Lucky for me, as I was grappling with questions about reciprocity and conditions conducive to its evolution, I was simultaneously reading a political theory book recommended to me by UAkron Conflict Management professor Bill Lyons. The 2006 book written by Michael Taylor is titled Rationality and the Ideology of Disconnection. Part three of the book, titled “Living in unity, doing your part: rationality, recognition, and reciprocity,” was most helpful. This section explored human behavior in experimental public goods games to determine conditions under which people appear motivated by a norm of reciprocity.
An example of an experimental public goods game is one in which each player is given a sum of money and invited to contribute some or all of it to the public good.

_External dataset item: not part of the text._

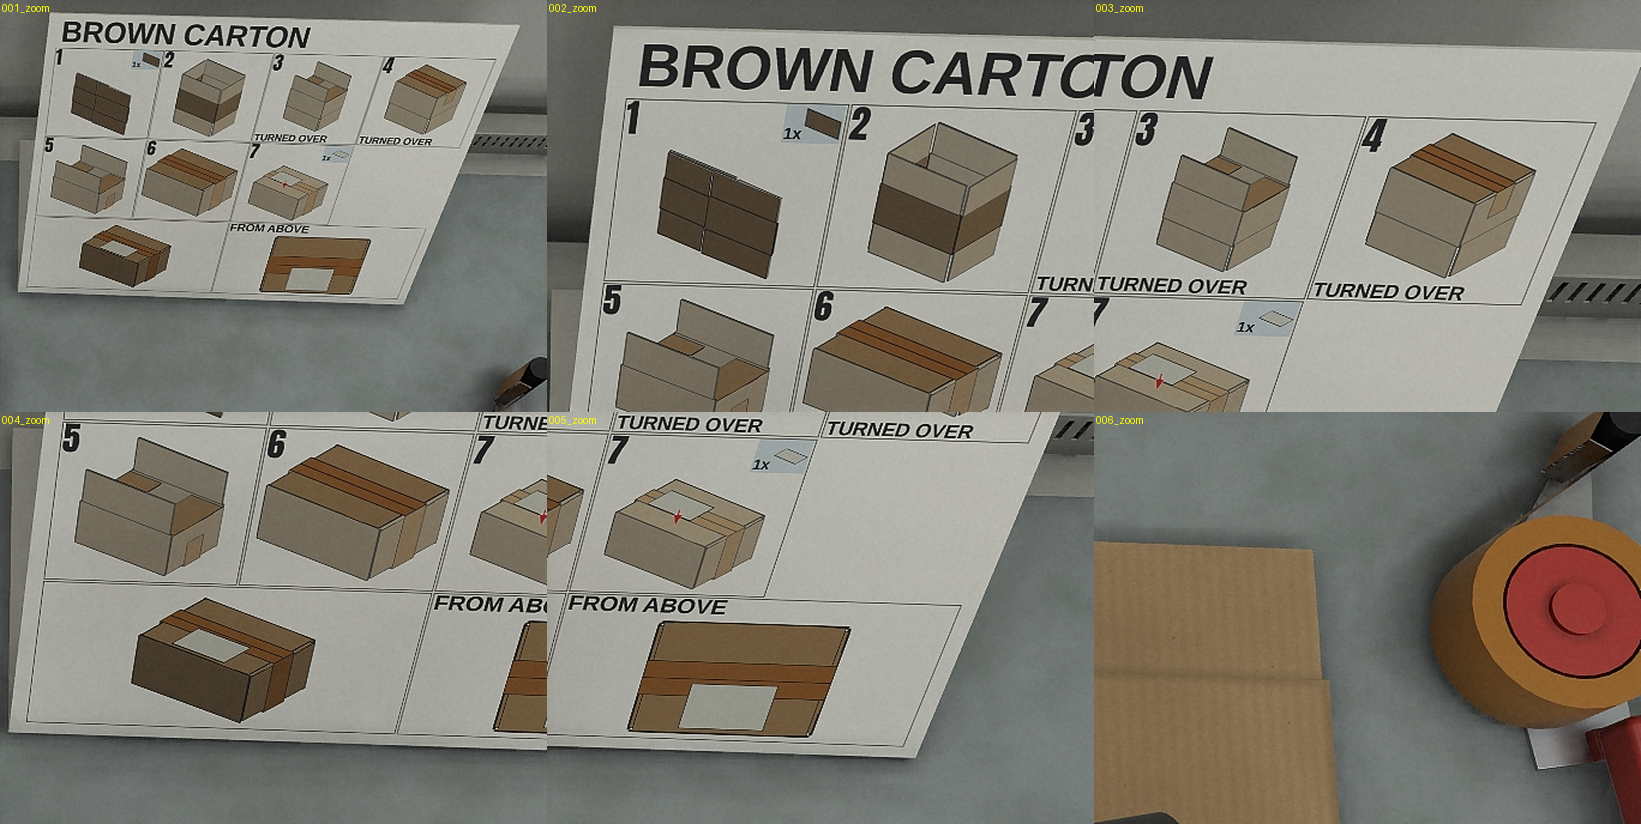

Contributions to the public good are multiplied by two, and that total is divided equally amongst all group members. Clearly, there is a higher payoff for the player that contributes nothing, (the same way there is a higher fitness payoff in nature for a hungry animal that eats food shared by non-relatives in the community, but does not share his own); however, even when this experimental public goods game is played once among total strangers who do not communicate, each player contributes an average 40-60% of their money to the public good. The behavior of human players in experimental public goods games defies common sense the same way some natural organisms defy common sense by cooperating with non-kin in nature.
I also find it interesting that in repeated public goods games rate of cooperation increases if 1) players are allowed to communicate with one another, 2) players are face-to-face when making decisions, 3) if players are allowed, for a small fee, to “punish” free-riders. Under conditions like these, rate of cooperation often rises until monetary contributions from most players near 100%. I would be interested to learn whether the group achieves near perfect cooperation quicker if the experimenter “plants” a number of perceived strangers at the start of the game who go “all in” from the get go. Research question: If the results of the experiment I just described show that level of generosity, not just whether or not other players are generous, is “contagious” – could we advance Taborsky and van Doorn’s experimental results by complicating their theoretical model with a new variable –scalable generosity?
Industrial-Organizational (I-O) Psychology
Literature in I-O psychology suggests team-based organizations are more efficient than individual-based, “every man for himself” organizations. For example, in a 1977 Harvard Business Review article, “How Volvo adapts work to people,” then Volvo CEO Pehr Gyllenhammar demonstrates how his company’s shift from individuals in an assembly line to self-controlled work teams brought tremendous success. Perhaps it is because a modular, team-based organization, where a small number of employees (ideally 7?) interact frequently, supports the evolution of reciprocity…of cooperative workplace behavior. In the same article, Gyllenhammar talks about the new role of managers in a team-based organization. Managers shift from directors to facilitators. Instead of controlling employees, they create and maintain an environment where employees feel comfortable consulting with one another. Research Question: In a non-human community, are their internal or external forces analogous to managers that function to facilitate evolution of generalized reciprocity?
The results of experiments built around these research questions may improve our biological understanding of reciprocity. With a better understanding of the dynamics of reciprocity and conditions conducive to its evolution, we may be able to build human environments much more supportive of cooperation than those we already have in place. High hopes for the future of biomimicry!